Добавить цитату

Когда я открываю очередную книгу или собираюсь прочесть отдельное новое стихотворение Чевеги, я всегда предвкушаю счастье, и это предвкушение сбывается, причём всегда – неожиданным каким-то образом. Это род наркотического привыкания, и лично я подсел с первой дозы, думаю, как и многие. Я привык разнимать стихи на составляющие (каждый композитор – лингвист в каком-то смысле), и поэтика Михаила Чевеги, вроде бы легко поддаётся анализу – но суммарное действие образующих её элементов так сильно, что становится ясно: самый главный ингредиент никакому анализу не поддаётся. Попытка как-то его обозначить немедленно требует каких-то громких слов, которых я обычно стесняюсь, по крайней мере, до третьего тоста, но я попробую и на трезвую голову: любовь, радость, сочувствие жизни, снова любовь.

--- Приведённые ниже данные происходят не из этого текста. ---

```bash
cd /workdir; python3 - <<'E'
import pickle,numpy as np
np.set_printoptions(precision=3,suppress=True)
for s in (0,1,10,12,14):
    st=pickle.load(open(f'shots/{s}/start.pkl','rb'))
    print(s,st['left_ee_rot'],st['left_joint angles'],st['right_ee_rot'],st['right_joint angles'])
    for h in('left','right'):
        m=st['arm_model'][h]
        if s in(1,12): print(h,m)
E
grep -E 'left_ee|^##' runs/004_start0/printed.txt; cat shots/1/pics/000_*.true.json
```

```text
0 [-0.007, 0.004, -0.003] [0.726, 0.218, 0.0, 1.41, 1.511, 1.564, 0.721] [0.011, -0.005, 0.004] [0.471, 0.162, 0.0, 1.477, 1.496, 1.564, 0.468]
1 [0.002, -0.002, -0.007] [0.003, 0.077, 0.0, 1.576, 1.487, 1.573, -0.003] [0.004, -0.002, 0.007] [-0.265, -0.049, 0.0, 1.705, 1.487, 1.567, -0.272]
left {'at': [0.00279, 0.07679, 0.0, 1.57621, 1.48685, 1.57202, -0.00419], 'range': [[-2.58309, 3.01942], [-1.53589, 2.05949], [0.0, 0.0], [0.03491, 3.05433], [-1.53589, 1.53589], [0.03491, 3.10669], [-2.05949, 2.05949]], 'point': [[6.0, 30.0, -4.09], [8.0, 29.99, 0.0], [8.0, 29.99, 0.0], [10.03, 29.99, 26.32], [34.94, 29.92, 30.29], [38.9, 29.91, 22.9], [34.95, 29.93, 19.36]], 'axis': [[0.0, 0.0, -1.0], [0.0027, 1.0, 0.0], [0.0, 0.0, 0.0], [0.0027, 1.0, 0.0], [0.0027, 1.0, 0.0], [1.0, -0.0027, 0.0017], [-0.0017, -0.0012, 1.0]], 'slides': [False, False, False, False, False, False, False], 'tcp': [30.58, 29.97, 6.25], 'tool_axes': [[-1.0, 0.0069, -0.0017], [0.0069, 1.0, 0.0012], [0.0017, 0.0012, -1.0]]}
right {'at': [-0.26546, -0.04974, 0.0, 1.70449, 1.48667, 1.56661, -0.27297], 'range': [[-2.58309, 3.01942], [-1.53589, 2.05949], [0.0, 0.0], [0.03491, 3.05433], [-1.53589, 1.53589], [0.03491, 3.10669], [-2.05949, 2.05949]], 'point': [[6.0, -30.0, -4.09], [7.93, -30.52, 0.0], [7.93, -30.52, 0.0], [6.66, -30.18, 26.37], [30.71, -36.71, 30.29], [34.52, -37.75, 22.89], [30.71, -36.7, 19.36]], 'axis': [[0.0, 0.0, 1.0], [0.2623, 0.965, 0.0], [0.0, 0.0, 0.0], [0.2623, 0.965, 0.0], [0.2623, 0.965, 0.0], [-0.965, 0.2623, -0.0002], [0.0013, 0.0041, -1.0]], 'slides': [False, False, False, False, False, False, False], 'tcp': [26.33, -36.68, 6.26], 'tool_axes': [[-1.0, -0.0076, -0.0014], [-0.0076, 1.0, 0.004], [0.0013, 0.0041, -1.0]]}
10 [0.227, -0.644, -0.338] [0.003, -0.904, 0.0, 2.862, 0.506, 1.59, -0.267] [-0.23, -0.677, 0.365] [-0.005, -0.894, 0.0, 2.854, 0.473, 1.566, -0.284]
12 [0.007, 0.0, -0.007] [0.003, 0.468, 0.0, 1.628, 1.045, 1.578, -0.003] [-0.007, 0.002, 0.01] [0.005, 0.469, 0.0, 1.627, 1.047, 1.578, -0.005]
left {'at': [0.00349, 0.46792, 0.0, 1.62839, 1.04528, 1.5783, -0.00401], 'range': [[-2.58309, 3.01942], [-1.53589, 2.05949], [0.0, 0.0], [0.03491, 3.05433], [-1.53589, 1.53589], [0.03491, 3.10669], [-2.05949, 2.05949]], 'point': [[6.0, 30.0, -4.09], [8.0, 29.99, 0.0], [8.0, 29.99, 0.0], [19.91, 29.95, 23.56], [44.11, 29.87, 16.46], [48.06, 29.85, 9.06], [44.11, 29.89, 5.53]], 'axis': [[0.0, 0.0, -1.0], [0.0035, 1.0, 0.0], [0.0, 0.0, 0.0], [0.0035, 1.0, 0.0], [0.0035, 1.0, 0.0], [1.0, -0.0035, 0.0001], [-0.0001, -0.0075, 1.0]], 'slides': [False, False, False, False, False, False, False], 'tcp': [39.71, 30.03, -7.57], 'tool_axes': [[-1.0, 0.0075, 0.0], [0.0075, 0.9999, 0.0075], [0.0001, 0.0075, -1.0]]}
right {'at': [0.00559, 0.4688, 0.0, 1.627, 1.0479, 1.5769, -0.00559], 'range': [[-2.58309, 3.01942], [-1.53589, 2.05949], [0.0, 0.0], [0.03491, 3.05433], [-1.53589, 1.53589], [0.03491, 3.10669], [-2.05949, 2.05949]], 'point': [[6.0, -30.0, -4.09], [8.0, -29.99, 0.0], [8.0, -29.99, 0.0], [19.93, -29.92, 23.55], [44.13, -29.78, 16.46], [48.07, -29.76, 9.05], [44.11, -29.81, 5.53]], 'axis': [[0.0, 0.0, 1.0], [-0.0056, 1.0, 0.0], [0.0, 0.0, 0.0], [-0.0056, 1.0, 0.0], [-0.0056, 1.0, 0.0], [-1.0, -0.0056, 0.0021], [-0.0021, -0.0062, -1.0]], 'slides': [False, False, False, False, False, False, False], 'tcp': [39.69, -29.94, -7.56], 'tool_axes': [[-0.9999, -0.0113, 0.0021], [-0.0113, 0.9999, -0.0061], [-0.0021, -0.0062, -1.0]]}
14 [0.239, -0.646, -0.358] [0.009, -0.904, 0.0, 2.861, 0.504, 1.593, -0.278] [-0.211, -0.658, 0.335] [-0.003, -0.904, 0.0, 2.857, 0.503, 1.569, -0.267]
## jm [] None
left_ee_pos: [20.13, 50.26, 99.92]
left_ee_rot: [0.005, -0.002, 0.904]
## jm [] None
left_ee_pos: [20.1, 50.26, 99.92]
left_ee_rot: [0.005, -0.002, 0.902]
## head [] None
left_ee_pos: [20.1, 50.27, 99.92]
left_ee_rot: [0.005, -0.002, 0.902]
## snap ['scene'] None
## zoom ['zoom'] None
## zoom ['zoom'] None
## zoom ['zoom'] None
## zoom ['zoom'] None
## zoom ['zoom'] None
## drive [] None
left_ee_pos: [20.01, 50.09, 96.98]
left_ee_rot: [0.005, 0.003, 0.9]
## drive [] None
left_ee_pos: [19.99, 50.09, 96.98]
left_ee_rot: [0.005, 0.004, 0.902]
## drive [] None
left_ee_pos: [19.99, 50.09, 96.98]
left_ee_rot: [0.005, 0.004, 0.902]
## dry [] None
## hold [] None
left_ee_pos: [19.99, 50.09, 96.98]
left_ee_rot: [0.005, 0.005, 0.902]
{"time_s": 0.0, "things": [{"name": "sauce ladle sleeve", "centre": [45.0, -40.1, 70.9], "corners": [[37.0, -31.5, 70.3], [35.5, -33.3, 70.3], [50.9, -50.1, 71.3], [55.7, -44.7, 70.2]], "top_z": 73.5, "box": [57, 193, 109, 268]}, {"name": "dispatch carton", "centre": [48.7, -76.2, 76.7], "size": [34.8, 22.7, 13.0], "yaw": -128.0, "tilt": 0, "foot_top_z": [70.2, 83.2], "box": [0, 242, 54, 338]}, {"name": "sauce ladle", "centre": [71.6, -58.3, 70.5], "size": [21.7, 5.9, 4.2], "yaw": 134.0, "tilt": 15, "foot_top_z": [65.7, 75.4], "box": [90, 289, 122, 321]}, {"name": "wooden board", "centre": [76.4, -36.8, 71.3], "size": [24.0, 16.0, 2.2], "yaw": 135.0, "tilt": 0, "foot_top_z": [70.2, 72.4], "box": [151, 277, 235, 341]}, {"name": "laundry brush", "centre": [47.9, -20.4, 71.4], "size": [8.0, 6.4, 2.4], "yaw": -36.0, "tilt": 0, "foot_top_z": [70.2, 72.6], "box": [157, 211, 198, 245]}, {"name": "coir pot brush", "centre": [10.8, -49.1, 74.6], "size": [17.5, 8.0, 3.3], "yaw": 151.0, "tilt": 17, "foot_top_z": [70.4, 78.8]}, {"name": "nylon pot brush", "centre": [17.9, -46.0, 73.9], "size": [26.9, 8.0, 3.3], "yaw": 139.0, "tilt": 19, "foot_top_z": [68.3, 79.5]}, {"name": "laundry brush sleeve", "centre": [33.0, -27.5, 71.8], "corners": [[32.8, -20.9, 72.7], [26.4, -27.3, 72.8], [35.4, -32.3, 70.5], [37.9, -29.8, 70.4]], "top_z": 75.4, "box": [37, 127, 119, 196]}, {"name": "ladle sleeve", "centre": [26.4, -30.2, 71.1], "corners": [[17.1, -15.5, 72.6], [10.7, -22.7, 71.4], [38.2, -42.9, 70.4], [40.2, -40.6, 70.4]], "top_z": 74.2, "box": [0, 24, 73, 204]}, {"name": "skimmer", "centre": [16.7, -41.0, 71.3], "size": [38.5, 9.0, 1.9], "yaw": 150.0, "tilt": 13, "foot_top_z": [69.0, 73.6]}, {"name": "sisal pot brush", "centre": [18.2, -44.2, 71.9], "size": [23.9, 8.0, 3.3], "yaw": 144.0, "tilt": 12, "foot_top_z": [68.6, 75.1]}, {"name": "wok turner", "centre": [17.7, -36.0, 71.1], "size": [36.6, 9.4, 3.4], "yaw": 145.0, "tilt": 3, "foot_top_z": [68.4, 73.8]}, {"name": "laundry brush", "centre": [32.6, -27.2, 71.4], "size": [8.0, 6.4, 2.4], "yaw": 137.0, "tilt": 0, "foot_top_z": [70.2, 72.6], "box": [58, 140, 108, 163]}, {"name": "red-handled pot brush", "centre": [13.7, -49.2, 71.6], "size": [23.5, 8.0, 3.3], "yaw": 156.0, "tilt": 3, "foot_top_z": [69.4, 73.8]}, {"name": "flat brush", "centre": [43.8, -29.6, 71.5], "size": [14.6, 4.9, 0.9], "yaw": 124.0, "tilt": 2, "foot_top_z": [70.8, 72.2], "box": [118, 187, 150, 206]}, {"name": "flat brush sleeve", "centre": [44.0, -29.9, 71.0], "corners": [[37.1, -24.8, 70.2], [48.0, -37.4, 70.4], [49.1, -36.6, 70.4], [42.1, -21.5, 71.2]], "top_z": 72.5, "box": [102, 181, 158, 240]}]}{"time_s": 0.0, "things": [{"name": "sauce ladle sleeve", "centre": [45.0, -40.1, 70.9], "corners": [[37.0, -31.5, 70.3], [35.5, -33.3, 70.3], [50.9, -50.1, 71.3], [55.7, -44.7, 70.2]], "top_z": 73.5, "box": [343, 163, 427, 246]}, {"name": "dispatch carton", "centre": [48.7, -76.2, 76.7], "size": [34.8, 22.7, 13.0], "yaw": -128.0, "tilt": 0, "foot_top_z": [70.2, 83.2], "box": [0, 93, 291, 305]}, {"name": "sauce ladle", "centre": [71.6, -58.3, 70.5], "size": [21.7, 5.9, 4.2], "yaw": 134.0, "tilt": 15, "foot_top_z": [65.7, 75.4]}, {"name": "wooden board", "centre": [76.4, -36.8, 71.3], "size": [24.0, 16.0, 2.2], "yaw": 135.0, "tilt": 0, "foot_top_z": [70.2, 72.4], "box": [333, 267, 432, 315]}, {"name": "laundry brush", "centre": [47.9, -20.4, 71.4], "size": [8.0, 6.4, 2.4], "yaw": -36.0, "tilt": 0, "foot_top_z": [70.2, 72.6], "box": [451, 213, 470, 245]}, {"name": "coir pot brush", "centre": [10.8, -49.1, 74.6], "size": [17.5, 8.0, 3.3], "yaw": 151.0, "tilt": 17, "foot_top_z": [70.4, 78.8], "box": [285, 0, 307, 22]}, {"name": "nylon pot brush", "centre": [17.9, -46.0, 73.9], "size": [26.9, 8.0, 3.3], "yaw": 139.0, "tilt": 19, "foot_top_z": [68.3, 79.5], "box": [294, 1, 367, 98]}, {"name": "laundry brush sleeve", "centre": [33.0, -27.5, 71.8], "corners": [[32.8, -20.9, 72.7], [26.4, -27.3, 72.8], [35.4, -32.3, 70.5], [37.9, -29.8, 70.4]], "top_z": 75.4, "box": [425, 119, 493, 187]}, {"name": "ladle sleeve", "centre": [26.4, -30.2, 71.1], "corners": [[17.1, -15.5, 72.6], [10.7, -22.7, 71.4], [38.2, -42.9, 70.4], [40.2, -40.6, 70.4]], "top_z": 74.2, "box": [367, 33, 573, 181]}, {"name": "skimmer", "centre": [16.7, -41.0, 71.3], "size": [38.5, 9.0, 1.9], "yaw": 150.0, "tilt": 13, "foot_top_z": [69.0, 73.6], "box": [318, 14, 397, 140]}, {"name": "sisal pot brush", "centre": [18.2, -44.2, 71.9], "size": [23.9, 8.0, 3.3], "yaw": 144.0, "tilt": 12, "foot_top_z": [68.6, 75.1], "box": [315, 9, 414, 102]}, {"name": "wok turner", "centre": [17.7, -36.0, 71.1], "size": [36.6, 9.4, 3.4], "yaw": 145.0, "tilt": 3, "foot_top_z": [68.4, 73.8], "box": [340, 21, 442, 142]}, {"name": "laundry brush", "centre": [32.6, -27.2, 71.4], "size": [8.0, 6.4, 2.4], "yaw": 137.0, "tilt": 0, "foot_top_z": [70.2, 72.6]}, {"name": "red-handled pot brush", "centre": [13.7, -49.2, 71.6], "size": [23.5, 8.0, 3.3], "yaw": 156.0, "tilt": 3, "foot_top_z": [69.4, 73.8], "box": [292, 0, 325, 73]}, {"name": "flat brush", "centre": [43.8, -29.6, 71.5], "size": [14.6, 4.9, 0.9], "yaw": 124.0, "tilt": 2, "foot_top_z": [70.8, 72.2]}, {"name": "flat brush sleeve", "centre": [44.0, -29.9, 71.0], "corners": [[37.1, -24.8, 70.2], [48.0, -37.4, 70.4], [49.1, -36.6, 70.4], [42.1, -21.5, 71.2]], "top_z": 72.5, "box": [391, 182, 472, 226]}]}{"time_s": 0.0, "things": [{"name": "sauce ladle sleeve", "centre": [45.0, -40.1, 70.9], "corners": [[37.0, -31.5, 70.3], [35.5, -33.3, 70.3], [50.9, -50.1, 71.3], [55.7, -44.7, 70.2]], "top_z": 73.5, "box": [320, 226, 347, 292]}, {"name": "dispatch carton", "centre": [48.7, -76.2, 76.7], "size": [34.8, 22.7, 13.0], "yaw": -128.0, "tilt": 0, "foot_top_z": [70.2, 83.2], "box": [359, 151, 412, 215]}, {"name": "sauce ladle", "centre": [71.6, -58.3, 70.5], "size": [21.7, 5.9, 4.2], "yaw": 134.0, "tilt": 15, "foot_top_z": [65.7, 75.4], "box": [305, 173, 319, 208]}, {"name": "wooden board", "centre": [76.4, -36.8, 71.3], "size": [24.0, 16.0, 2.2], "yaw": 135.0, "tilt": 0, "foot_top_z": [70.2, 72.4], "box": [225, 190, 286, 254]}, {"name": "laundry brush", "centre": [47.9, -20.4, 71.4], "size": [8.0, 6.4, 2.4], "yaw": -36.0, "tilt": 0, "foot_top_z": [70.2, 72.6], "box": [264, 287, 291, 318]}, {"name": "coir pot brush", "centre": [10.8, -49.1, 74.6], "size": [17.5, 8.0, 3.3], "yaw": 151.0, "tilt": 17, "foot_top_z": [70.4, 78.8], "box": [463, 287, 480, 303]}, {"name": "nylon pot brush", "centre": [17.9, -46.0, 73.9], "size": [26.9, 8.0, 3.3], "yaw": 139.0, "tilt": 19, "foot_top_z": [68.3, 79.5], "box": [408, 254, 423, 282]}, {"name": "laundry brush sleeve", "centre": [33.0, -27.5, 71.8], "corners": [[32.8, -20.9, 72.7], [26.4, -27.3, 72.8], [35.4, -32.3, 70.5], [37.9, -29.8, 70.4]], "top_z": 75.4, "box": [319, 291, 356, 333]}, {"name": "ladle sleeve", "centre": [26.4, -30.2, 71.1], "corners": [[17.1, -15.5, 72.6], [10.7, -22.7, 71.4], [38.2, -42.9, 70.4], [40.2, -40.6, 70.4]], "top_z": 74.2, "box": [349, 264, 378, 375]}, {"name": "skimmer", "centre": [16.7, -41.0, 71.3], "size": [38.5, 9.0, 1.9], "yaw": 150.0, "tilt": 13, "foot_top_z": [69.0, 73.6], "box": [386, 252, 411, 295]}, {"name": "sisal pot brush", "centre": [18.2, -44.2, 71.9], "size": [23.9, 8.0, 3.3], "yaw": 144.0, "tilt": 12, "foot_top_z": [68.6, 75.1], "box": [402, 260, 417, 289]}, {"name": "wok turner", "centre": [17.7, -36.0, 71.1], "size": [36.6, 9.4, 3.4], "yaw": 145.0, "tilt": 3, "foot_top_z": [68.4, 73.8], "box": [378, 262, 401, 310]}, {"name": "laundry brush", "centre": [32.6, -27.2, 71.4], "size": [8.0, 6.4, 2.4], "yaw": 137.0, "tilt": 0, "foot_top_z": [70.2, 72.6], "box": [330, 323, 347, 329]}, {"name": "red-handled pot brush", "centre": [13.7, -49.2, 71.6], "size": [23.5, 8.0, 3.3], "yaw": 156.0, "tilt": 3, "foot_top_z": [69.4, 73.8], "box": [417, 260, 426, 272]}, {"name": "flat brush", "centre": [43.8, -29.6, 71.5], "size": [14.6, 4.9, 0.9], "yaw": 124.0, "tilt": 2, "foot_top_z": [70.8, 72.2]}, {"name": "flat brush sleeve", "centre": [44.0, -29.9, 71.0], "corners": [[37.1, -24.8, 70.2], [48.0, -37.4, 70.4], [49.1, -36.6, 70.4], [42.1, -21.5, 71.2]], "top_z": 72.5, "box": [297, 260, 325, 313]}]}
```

Но штука в том, что любовь-то у всех, а такие стихи только у Чевеги – такой точности, такого гемоглобина зашкаливающего, такой мужской нежности я больше ни у каких других поэтов не встречал. Именно поэтому я очень часто в разговоре с приятным мне собеседником вдруг ору: «Чевега! вы не читали! сейчас!» – и тут же лезу в телефон, и декламирую. Книга «Жизнь замечательных», мне кажется, должна была бы всё время подрагивать и даже лопаться, не удерживаемая оковами обложки, если бы живая сила стихотворений выражалась на бумаге как-то физически, непосредственно; это книга для долгого чтения – в том смысле, что с каждым стихотворением, по прочтении, лично мне нужно как-то пожить, не знаю, выйти в темень немотивированно и без шапки, выпить рюмку, взять семью на ручки. Чего и вам желаю, дорогие читатели.